Waiting for love. Waiting for life. Waiting for freedom. Waiting only to realize that what you have been waiting for is not what you want after all. Waiting, also, is a truly touching and authentic story and reflection of a culture and society in which freedom was merely an illusion.

In his novel Waiting, Ha Jin allows the reader a glimpse into Chinese cultures and societies between the 1960s and 80s. The novel was published in 1999 and is based on a true story that Jin heard from his wife. Ha Jin was born in China and experienced for himself the cultural revolution, which is also a central theme in Waiting. The political and socio-economic background shapes the story and influences the protagonist’s fate in numerous ways.

"Waiting" by Ha Jin

Lin Kong is torn between his life in the fictional city, Muji City, and the life he lives with his unloved wife on the countryside. The novel illustrates that certain liberties that we take for granted were simply not given to people in China in the 1960s to 80s. When divorcing your wife is impossible, reporting a rape would make you a slut and just holding someone’s hand makes you a felon, your world seems rather small and heteronomous. The frustration of being that limited in your ways and having to depend that much on others shapes the tone of the book. Waiting for eighteen years to be able to marry or even touch the one Lin thinks he actually loves leaves its traces on his soul and makes his life pure agony.
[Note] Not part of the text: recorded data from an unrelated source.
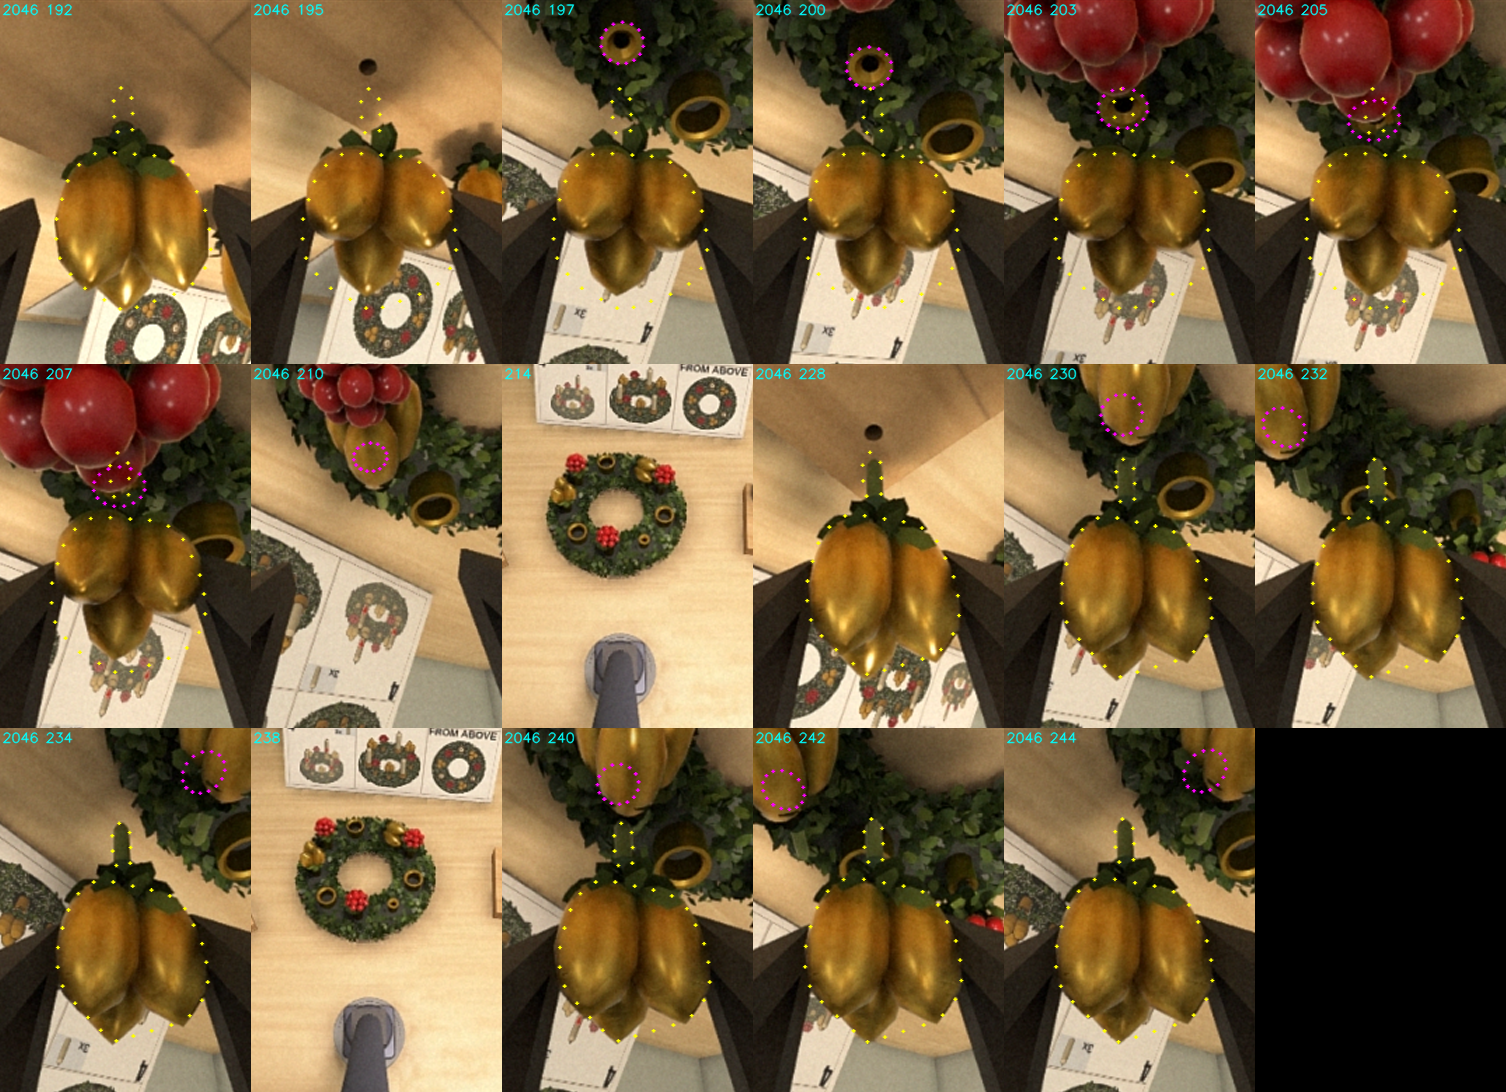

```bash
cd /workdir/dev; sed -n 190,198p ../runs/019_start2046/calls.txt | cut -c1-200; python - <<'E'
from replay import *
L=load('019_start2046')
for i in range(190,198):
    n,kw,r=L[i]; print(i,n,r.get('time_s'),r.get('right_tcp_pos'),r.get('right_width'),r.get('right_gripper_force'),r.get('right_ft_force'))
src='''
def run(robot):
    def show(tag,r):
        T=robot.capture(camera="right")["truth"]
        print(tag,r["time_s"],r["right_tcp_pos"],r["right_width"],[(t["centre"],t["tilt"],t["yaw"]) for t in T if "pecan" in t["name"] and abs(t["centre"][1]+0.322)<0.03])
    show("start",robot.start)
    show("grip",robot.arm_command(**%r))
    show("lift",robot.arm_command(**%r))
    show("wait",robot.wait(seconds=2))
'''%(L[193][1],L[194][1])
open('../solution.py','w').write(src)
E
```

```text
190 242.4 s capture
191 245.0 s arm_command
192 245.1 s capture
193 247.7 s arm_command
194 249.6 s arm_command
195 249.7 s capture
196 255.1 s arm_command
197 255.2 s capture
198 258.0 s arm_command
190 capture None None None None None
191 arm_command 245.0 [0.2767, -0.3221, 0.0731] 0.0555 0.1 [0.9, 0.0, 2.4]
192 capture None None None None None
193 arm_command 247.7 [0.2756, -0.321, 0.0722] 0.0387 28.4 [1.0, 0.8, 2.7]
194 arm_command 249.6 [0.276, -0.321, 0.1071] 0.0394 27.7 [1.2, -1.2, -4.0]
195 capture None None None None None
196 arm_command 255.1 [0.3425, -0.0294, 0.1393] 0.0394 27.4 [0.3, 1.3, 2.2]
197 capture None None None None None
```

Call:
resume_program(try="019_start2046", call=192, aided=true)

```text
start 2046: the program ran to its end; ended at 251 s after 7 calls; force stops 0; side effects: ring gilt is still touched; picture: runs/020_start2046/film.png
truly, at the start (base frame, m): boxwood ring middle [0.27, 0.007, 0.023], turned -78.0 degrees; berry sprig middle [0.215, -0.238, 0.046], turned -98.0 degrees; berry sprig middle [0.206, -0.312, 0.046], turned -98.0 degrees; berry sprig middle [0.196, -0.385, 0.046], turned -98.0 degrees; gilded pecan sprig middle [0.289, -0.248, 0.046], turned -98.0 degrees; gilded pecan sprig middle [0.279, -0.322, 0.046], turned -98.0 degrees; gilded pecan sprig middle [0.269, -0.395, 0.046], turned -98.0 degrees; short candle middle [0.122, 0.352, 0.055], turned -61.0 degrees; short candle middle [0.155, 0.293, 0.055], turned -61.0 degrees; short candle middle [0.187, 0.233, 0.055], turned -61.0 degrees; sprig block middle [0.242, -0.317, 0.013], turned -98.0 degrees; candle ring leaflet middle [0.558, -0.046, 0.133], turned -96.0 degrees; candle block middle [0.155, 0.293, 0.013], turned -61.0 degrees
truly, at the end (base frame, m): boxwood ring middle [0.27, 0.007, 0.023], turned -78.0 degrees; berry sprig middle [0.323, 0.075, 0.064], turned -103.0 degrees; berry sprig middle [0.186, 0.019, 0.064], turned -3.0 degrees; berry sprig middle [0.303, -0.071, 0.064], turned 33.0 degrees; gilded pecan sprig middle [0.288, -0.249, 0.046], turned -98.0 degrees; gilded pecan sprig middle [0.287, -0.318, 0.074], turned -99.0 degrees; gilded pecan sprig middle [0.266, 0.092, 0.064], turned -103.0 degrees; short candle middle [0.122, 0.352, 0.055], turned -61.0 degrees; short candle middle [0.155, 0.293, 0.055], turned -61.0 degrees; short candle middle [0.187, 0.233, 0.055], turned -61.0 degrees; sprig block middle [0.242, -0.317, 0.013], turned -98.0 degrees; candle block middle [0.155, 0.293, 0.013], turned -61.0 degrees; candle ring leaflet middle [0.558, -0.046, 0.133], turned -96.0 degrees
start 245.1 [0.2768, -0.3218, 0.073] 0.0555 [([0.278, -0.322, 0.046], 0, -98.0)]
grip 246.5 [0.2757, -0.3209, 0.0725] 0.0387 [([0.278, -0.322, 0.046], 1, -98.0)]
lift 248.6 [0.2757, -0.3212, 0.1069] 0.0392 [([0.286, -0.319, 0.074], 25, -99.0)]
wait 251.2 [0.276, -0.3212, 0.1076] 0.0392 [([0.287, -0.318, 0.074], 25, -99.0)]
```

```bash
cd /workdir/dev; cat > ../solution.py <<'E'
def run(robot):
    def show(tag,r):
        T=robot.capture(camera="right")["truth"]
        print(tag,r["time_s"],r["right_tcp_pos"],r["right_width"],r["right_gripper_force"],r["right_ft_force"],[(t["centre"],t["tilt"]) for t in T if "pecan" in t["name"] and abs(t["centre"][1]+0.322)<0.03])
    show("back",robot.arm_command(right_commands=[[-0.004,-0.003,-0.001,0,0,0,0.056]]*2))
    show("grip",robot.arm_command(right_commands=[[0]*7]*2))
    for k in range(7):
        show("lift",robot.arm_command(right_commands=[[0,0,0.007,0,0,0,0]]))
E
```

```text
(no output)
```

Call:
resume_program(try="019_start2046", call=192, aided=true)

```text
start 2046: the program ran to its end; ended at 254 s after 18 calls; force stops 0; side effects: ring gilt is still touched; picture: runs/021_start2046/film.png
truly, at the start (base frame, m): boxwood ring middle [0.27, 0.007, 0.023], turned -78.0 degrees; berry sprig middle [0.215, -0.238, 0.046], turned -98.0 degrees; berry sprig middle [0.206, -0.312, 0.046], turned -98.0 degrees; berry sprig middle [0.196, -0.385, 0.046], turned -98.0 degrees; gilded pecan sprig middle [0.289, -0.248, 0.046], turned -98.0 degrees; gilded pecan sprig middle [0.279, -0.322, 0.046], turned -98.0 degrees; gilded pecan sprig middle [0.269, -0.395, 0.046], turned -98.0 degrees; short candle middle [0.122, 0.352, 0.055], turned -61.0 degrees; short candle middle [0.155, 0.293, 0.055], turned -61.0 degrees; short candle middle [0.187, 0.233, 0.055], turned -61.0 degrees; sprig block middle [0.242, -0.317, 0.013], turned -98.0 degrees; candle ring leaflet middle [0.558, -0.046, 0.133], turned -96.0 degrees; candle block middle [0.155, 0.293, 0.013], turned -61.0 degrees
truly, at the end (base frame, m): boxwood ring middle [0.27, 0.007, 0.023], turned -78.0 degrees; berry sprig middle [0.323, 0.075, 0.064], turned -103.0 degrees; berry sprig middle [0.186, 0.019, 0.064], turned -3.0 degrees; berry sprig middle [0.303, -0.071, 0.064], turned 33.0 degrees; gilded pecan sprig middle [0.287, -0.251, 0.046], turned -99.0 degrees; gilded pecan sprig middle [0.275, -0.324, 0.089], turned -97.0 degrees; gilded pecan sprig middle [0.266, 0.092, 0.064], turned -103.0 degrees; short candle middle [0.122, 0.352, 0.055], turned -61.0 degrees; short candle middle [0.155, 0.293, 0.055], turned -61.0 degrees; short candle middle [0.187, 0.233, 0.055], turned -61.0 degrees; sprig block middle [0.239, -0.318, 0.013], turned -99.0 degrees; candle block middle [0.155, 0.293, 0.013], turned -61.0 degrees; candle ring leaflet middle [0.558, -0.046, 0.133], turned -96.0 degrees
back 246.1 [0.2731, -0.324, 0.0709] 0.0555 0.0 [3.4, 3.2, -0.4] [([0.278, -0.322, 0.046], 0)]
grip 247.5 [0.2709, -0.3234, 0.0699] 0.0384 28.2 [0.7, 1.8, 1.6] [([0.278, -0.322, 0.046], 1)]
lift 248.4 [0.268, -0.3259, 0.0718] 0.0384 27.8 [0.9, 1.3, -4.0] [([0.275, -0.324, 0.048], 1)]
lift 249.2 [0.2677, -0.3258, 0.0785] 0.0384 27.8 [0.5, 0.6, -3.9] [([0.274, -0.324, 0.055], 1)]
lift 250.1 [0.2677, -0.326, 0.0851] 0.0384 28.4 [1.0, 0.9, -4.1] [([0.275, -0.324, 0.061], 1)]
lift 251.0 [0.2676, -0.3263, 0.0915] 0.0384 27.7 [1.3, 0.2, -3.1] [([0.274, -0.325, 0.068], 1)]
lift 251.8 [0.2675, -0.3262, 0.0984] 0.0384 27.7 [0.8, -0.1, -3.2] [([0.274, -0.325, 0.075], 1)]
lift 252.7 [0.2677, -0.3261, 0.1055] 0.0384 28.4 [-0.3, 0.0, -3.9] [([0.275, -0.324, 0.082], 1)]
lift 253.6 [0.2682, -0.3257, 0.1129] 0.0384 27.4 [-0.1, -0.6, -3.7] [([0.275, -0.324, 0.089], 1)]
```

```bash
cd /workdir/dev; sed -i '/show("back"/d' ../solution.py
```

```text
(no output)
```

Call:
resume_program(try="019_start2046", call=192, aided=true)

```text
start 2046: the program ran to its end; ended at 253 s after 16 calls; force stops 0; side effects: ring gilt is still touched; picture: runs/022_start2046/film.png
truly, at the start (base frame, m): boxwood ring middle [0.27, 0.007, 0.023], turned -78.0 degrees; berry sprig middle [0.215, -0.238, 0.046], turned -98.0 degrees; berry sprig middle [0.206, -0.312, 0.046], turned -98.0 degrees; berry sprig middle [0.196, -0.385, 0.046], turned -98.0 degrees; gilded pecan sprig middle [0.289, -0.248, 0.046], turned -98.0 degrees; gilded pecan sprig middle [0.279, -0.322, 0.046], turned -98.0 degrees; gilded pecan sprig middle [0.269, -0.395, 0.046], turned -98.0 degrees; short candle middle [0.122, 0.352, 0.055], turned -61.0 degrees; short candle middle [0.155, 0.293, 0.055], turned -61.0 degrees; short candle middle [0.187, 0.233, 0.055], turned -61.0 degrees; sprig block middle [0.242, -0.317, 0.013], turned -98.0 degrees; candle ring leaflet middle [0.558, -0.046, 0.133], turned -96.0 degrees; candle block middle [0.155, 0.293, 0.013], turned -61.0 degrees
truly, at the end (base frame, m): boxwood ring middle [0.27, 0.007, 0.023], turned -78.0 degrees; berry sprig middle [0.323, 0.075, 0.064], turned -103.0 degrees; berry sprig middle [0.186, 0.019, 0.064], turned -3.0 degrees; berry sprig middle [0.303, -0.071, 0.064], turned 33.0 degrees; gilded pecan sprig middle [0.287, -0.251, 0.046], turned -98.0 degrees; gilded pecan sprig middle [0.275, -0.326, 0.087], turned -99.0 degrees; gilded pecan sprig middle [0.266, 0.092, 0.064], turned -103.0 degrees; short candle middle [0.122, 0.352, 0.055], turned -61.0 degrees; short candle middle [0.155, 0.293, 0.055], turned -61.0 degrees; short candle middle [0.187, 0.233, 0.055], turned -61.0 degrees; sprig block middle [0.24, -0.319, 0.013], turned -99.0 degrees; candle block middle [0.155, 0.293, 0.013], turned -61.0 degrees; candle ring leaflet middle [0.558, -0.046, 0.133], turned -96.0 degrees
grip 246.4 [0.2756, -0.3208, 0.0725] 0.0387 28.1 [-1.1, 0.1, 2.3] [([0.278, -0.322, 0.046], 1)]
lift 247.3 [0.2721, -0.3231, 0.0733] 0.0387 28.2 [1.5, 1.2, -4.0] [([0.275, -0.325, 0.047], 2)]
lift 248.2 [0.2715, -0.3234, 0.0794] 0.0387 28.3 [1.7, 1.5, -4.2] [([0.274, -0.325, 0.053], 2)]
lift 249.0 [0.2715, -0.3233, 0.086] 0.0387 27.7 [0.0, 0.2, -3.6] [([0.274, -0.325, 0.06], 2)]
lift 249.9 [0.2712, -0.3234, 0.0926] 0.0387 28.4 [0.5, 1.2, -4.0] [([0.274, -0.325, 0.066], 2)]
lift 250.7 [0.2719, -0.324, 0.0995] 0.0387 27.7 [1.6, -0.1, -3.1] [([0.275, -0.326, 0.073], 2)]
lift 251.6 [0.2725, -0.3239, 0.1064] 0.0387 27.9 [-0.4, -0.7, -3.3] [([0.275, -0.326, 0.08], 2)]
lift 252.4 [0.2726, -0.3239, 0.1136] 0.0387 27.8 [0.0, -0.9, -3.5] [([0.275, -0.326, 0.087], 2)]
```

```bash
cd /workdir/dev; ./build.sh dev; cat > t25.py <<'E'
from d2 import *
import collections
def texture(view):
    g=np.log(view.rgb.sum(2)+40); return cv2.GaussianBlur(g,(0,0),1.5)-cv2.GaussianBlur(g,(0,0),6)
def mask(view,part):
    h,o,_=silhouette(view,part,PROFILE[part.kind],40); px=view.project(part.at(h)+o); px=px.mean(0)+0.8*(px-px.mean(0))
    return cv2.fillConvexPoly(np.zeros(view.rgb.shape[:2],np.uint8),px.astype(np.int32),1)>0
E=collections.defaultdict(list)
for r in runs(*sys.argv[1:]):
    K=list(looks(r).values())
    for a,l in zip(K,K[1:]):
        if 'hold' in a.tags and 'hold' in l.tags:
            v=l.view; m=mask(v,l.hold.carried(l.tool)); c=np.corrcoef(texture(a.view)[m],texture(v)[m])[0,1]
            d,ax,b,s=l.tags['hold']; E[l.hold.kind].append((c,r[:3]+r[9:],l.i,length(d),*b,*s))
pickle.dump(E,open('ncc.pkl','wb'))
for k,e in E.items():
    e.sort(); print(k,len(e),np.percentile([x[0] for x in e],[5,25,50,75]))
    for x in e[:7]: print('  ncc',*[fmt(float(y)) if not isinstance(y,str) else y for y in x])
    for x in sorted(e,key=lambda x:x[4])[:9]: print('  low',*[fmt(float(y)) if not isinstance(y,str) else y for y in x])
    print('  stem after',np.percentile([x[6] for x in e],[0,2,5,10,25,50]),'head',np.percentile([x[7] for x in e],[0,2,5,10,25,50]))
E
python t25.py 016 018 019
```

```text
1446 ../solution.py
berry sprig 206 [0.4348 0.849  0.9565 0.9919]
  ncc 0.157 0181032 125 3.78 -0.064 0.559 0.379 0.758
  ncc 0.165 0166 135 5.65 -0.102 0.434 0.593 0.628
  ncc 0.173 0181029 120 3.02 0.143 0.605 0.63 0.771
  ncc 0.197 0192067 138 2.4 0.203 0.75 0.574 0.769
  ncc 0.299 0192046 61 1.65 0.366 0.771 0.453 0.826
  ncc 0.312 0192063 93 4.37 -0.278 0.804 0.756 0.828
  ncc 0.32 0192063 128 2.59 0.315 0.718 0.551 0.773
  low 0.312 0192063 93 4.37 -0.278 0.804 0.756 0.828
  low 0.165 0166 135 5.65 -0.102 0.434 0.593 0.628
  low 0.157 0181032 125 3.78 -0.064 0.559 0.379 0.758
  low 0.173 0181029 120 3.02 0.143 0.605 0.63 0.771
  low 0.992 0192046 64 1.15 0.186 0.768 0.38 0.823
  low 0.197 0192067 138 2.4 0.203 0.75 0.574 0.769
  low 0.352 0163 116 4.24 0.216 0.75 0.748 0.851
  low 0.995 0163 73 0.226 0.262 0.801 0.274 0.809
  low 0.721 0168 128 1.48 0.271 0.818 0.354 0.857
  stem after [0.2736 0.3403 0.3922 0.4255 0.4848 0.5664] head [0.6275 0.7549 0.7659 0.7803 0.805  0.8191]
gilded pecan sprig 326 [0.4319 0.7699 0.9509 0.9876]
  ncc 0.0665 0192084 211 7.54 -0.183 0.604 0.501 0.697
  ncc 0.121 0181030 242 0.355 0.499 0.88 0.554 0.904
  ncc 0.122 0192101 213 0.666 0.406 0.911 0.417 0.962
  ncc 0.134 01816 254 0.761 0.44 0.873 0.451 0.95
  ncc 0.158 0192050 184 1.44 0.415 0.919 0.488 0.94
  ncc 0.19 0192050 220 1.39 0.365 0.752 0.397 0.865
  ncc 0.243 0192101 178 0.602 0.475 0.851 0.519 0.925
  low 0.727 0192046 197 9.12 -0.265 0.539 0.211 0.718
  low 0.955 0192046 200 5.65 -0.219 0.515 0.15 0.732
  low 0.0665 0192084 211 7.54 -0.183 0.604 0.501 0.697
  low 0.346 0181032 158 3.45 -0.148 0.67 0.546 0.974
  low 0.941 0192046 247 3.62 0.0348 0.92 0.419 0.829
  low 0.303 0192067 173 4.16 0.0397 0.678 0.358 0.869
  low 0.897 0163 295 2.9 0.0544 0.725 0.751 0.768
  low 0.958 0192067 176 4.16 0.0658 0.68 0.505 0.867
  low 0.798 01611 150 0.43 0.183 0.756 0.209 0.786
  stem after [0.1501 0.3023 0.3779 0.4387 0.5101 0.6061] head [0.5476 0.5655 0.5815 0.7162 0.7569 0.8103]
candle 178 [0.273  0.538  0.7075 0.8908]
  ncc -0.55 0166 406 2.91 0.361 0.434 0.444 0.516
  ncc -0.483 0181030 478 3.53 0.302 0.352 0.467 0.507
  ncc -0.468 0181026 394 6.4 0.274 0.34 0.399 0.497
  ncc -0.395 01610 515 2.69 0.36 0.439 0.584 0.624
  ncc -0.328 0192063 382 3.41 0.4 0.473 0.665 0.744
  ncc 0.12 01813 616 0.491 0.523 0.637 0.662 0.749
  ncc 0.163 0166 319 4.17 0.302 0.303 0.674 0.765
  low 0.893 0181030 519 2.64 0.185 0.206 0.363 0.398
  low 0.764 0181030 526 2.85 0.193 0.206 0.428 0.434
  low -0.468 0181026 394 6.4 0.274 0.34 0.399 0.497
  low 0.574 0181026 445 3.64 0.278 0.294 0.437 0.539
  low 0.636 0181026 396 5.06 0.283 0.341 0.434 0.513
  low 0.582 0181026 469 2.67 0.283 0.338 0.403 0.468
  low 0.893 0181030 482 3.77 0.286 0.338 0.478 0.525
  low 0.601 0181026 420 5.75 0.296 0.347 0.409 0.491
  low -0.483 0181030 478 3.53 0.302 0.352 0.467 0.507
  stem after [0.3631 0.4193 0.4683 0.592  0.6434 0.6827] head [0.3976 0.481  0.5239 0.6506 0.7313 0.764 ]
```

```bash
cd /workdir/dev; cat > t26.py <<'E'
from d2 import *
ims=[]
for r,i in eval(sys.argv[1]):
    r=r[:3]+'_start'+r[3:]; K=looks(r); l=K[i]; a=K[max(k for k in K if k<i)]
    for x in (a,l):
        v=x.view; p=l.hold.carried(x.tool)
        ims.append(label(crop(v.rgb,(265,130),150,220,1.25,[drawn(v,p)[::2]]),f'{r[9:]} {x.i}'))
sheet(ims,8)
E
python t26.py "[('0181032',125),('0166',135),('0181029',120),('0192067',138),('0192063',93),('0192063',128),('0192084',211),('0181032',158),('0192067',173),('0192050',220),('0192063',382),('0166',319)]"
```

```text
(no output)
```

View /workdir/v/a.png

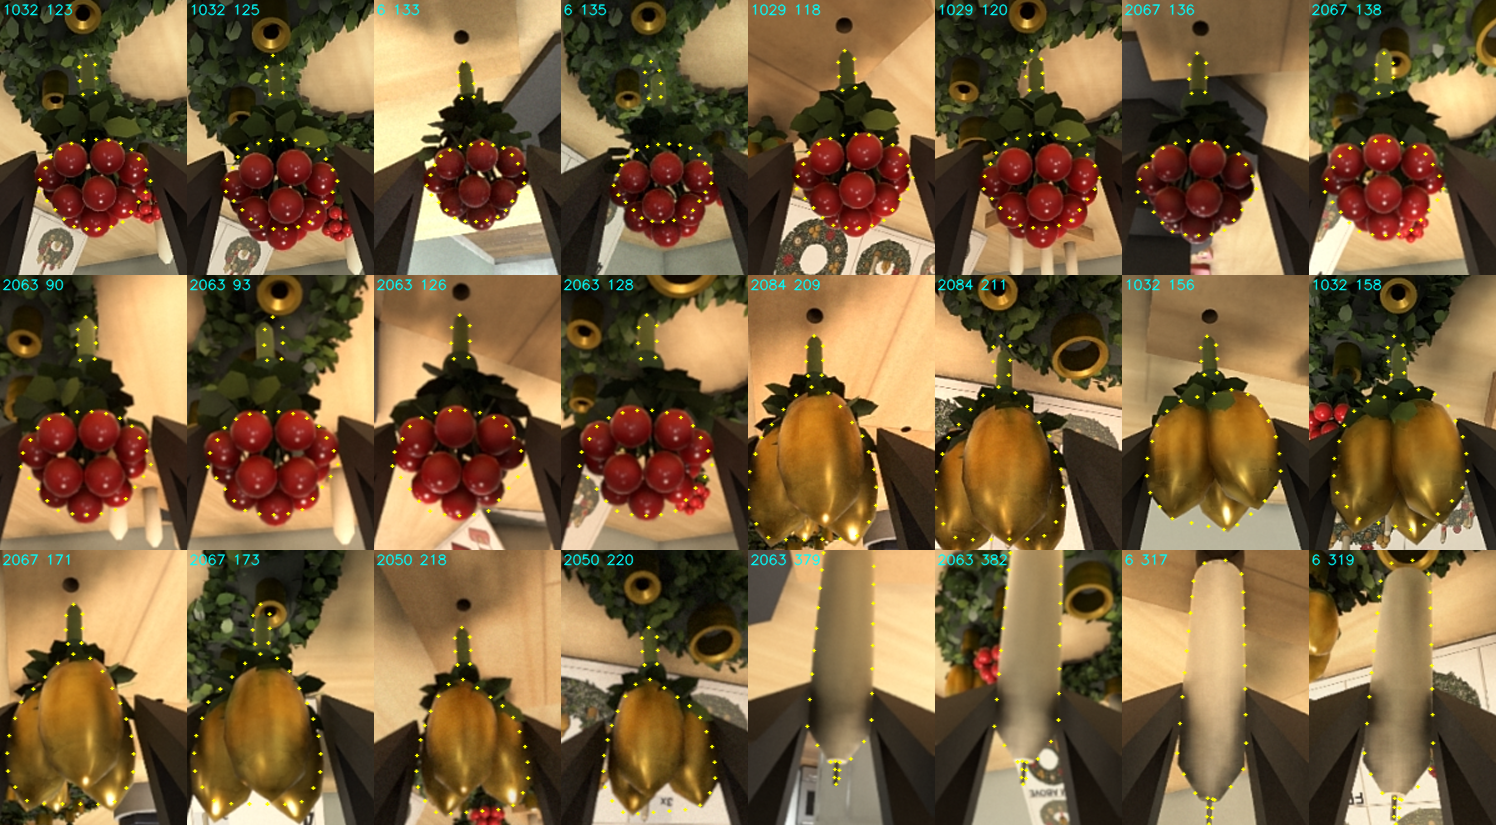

What do you do when you have spent the majority of your life waiting for your life to start and then realize that your dream was utopian, and that reality cannot live up to the fantasy? Do you tell the woman that has been nothing but patient and loves you whole-heartedly or do you remain silent and wait for your salvation?

Difficult relationships in difficult times

The novel draws you in from the very first sentence on. Opening with “[e]very summer Lin Kong returned to Goose Village to divorce his wife, Shuyu” sparks interest and you cannot help but keep reading. For seventeen consecutive years, Lin uses his few days off to return to the countryside and tries to get a divorce. Every year he fails. Separating from one’s wife in these days in China poses a great difficulty and is extremely frustrating for Lin, who only agreed to marry Shuyu in the first place because his parents picked her out for him. With him working in an army hospital in the city, his parents needed someone to take care of them and to look after the land. Old traditions and conventions were still strictly followed on the countryside and so Lin agreed to marry a woman much older than him who catered to all his needs and was the embodiment of the old ways. Shuyu’s bound feet illustrate that tradition strikingly, and so does her will to put his happiness over her own.

Back in the city, Lin is embarrassed of his wife and rarely speaks of her. The bound feet, the fact that she is much older and simply the way she carries herself are reasons enough for him to hide her from his coworkers. There has never been love between them and solely out of sheer obligation they got a daughter. When Lin meets Manna, he realizes that there might be something missing in his life. Both work in the hospital and her strength and interest in literature fascinate him. They start spending a lot of time together and Manna falls head over heels for the married doctor. His failed attempts to get a divorce shape their relationship and only after eighteen years does he finally manage to separate from his wife and marry Manna.

Struggles and hopes   

The story revolves around Lin, Manna and Shuyu and paints a picture of Chinese culture and society at the time. Insights into these very different characters allow the reader to really feel their pain, frustration and hopelessness. Shuyu has never learnt to have her own opinion and struggles to adapt to the changing times. As the novel covers more than twenty years, you can see a change in the characters’ personalities and also in the portrayed Chinese culture. Lin appreciates Shuyu’s reliability and loyalty, and although he is first embarrassed by her laid-back ways, he later longs for these established and familiar norms. He finds that a relationship in which everybody plays their part emotionless might actually be preferable to a sometimes chaotic marriage in which both individuals think they have the right to more and happiness and love outrank a peaceful life lived side by side.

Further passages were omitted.